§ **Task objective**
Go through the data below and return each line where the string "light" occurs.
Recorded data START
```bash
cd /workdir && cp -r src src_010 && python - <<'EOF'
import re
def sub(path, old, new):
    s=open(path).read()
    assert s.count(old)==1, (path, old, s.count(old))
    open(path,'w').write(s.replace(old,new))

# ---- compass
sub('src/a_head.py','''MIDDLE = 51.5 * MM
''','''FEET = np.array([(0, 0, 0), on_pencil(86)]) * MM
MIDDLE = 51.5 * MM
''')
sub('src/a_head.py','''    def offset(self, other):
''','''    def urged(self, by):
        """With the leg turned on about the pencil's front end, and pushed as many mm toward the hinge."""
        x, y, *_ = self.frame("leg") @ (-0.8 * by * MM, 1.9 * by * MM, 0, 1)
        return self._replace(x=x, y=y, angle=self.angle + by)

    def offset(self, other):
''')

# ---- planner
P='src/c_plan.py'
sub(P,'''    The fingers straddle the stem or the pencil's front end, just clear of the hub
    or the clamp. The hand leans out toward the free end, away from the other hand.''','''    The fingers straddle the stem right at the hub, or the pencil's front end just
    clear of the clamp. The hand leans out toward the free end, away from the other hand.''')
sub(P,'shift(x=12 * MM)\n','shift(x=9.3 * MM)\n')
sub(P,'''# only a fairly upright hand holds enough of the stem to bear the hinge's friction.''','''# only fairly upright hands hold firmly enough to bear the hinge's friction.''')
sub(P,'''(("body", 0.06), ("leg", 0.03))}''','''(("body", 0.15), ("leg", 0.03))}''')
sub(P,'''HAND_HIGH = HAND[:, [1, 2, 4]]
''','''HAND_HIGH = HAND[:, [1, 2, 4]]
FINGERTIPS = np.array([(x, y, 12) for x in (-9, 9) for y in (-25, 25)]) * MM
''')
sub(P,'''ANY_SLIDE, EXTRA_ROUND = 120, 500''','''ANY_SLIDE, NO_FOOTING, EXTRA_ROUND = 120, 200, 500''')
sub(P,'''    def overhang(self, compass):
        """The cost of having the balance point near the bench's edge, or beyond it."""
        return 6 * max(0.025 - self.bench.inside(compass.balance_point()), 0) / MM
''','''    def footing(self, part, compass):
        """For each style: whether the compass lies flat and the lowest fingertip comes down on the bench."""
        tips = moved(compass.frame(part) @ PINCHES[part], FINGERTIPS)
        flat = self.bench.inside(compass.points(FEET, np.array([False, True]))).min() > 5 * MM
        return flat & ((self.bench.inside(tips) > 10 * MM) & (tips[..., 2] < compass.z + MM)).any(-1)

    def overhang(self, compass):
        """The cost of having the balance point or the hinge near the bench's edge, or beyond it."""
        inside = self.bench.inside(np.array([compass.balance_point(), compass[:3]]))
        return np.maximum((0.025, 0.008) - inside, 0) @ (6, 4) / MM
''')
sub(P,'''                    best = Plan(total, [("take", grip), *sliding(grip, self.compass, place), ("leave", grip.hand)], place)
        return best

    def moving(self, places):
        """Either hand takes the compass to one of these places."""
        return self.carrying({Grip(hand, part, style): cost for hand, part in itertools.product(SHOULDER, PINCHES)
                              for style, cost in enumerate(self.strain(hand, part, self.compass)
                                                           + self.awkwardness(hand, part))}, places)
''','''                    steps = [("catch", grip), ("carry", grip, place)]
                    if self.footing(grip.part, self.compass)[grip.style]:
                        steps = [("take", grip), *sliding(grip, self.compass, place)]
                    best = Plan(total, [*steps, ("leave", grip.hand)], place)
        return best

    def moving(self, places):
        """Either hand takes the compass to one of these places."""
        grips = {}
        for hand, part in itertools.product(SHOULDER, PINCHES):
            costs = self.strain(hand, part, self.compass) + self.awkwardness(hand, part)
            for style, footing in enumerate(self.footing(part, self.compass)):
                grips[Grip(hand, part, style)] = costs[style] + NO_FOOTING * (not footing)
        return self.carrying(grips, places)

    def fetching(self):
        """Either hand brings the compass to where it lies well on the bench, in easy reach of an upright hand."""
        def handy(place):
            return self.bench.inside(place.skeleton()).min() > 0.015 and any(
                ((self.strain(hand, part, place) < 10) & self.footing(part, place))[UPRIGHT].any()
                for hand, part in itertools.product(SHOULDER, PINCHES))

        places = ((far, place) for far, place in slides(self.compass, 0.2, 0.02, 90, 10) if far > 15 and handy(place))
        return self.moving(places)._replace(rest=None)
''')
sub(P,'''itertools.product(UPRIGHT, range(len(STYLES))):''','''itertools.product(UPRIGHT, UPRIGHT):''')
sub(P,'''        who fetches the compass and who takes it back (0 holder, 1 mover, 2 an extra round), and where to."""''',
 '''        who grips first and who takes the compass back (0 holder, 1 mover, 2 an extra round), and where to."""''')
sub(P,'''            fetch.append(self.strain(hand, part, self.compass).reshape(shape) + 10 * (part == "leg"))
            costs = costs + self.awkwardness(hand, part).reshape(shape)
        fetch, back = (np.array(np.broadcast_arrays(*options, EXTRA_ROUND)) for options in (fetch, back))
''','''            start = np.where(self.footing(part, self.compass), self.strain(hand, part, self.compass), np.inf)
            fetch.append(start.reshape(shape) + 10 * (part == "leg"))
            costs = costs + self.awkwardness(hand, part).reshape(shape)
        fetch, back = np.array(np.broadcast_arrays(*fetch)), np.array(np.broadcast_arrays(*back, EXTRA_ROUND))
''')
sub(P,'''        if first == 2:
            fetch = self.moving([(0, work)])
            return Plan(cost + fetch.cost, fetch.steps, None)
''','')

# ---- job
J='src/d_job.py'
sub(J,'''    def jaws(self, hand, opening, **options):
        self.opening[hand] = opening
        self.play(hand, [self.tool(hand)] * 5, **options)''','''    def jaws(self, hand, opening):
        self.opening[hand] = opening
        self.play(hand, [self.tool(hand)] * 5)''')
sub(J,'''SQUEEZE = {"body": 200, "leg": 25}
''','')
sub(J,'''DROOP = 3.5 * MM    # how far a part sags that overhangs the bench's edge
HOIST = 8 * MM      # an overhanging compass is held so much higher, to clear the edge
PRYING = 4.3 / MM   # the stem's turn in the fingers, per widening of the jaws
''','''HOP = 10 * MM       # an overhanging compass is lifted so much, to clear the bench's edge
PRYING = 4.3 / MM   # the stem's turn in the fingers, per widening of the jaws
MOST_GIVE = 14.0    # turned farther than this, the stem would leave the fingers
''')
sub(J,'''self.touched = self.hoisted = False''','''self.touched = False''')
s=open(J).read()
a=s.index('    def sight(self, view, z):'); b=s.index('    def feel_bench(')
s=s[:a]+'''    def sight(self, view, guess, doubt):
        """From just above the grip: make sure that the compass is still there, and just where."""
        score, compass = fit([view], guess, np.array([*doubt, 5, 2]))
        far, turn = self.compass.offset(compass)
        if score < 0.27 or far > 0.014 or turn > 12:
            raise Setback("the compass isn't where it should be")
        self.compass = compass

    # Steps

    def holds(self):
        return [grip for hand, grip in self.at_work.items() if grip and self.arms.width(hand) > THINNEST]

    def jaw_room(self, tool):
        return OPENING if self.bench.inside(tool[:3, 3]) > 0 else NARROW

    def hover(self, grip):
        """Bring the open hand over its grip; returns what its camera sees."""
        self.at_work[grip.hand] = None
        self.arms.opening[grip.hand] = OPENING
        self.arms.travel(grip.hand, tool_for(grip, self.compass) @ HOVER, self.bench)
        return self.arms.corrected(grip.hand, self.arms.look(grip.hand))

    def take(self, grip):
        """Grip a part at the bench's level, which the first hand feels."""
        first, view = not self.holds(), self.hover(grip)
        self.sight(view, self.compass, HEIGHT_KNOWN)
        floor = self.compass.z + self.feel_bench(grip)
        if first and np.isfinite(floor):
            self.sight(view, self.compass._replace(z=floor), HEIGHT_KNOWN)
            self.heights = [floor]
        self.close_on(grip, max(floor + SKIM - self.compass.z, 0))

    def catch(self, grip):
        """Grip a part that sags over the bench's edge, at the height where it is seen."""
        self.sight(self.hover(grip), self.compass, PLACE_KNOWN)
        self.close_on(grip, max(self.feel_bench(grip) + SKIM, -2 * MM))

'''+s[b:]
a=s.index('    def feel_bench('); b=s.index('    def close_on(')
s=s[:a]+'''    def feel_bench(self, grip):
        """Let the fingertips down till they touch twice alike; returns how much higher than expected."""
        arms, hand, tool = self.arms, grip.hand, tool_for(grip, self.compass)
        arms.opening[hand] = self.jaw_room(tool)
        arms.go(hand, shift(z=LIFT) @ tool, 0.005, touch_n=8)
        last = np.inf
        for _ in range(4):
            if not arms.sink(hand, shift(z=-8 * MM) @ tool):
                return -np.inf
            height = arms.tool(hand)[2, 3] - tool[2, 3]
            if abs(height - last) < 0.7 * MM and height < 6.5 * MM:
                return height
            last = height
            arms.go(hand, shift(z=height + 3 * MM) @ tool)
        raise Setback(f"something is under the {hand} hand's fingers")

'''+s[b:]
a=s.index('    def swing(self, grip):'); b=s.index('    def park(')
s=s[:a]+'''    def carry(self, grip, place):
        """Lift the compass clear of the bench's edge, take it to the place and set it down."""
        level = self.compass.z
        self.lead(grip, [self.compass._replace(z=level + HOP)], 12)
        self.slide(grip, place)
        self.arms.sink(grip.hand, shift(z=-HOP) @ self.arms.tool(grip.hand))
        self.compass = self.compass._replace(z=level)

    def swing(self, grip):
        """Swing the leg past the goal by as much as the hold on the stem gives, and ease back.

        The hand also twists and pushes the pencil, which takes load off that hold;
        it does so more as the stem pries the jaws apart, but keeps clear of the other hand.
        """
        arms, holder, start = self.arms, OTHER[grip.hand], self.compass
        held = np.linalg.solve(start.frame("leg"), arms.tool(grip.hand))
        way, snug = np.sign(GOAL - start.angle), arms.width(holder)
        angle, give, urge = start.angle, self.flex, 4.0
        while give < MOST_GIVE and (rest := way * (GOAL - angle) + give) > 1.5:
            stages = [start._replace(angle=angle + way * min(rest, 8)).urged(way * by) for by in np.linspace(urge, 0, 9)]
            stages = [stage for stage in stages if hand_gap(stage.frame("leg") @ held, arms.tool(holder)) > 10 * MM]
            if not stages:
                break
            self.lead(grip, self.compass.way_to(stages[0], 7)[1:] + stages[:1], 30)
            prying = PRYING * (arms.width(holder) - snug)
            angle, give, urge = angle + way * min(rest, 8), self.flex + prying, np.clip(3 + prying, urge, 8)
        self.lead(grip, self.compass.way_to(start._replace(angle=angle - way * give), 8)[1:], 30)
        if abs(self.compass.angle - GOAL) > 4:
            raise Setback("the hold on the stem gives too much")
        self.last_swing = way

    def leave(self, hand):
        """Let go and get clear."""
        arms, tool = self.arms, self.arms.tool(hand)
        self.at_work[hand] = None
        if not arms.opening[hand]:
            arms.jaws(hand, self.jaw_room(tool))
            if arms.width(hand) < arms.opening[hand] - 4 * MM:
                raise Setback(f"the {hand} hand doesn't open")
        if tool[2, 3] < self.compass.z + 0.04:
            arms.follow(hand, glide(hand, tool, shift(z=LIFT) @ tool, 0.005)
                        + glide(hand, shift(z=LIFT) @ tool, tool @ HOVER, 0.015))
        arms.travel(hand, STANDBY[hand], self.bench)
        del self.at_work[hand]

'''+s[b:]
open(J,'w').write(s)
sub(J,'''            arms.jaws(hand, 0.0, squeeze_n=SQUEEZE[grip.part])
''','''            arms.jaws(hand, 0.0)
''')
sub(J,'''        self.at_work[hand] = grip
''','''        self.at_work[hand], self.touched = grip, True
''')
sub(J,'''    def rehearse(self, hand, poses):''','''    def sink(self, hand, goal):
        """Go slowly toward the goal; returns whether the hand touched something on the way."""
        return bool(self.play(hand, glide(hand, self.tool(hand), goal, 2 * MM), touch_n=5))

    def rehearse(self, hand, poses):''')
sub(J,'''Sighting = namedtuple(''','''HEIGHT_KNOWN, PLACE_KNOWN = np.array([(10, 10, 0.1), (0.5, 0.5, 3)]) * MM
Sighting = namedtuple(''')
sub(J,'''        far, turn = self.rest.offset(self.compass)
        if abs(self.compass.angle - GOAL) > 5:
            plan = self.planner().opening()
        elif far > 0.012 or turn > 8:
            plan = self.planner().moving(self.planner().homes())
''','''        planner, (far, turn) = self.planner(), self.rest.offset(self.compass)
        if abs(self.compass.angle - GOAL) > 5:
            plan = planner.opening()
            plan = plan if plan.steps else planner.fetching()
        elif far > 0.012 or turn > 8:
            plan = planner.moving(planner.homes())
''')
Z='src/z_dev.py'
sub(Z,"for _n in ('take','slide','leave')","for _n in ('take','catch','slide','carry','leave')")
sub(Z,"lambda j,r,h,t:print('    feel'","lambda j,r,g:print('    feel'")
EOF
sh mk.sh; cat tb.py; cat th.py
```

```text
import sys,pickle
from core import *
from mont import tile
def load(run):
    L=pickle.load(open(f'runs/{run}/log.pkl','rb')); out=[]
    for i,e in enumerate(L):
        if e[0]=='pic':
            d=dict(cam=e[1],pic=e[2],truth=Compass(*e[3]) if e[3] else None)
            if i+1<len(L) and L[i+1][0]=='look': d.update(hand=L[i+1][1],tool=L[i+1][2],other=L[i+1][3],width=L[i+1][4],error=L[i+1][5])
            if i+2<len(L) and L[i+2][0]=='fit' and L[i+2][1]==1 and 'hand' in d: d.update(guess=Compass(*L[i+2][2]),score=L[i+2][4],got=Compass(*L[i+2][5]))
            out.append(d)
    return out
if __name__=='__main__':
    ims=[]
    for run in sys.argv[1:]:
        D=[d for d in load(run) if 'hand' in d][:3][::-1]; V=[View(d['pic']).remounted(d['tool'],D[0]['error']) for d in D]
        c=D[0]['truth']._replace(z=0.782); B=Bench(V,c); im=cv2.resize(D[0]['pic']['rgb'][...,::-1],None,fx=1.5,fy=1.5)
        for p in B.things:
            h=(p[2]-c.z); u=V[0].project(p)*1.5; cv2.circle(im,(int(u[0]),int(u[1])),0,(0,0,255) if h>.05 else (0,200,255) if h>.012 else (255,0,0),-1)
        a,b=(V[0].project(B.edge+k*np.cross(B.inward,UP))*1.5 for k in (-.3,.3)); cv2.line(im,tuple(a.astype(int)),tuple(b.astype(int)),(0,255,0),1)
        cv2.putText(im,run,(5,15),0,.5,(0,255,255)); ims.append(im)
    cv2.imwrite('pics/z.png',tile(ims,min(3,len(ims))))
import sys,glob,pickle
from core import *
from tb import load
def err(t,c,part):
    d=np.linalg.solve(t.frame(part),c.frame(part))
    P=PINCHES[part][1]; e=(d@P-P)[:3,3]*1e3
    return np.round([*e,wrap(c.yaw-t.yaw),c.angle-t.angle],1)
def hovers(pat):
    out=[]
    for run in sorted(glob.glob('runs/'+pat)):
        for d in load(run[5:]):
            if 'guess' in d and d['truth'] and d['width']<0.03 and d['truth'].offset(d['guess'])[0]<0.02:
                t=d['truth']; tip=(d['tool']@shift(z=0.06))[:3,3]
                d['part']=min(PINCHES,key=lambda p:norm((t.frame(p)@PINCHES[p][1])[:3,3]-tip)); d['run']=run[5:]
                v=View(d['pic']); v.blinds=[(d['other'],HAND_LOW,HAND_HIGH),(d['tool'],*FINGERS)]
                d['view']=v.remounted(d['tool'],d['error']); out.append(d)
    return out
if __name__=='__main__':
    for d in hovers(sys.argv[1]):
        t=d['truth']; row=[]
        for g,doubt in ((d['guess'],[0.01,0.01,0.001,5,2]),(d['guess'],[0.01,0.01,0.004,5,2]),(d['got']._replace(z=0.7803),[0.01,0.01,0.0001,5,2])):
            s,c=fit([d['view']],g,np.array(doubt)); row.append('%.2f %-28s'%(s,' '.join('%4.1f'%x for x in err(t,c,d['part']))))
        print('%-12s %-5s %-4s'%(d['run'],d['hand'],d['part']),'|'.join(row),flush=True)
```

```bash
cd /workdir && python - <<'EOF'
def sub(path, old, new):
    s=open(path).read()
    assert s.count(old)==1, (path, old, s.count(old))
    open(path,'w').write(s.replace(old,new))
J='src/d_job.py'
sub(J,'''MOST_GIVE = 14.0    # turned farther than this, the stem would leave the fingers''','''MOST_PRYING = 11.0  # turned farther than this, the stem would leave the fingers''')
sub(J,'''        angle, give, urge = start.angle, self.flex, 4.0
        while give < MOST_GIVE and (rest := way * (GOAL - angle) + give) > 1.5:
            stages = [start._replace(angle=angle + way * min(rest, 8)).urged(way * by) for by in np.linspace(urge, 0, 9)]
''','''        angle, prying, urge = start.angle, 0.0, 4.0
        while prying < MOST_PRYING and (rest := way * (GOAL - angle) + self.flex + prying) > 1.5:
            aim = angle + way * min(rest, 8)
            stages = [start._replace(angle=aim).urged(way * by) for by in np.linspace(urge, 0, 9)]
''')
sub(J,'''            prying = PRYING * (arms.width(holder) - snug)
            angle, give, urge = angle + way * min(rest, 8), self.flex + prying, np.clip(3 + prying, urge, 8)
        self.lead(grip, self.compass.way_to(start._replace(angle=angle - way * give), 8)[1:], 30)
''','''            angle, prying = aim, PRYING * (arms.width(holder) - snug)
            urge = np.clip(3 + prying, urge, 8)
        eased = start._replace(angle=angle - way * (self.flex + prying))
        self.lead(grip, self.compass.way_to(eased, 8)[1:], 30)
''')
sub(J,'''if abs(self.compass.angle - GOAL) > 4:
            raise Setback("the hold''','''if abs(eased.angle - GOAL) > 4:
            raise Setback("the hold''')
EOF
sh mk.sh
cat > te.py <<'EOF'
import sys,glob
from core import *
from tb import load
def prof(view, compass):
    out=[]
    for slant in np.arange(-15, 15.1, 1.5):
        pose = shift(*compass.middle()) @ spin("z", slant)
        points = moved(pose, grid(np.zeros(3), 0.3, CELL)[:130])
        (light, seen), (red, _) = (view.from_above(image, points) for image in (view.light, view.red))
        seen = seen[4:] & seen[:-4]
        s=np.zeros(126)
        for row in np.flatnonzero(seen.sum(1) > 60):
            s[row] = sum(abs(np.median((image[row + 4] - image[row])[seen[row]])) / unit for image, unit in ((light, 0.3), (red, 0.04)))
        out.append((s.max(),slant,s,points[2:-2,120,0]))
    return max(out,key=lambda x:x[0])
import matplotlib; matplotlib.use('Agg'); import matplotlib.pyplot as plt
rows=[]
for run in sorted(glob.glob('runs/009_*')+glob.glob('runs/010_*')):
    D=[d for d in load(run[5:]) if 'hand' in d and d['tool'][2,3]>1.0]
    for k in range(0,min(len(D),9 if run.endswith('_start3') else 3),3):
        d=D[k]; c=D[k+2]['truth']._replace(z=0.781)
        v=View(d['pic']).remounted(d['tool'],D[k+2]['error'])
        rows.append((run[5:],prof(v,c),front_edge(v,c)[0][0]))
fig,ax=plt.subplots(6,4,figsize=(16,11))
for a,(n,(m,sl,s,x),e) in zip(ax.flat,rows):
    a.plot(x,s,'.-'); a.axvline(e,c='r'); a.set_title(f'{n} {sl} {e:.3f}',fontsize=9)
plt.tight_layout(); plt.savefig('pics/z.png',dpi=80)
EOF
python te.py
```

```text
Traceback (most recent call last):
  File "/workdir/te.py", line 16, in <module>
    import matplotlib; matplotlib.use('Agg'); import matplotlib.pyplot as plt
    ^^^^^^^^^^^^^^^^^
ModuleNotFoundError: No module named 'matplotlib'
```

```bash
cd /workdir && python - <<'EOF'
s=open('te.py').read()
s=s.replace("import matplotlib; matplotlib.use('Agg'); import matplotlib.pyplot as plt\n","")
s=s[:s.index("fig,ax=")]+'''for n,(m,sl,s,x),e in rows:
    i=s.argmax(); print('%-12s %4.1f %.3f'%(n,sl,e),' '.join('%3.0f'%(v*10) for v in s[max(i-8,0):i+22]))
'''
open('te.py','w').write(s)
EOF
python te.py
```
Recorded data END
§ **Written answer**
        (light, seen), (red, _) = (view.from_above(image, points) for image in (view.light, view.red))
            s[row] = sum(abs(np.median((image[row + 4] - image[row])[seen[row]])) / unit for image, unit in ((light, 0.3), (red, 0.04)))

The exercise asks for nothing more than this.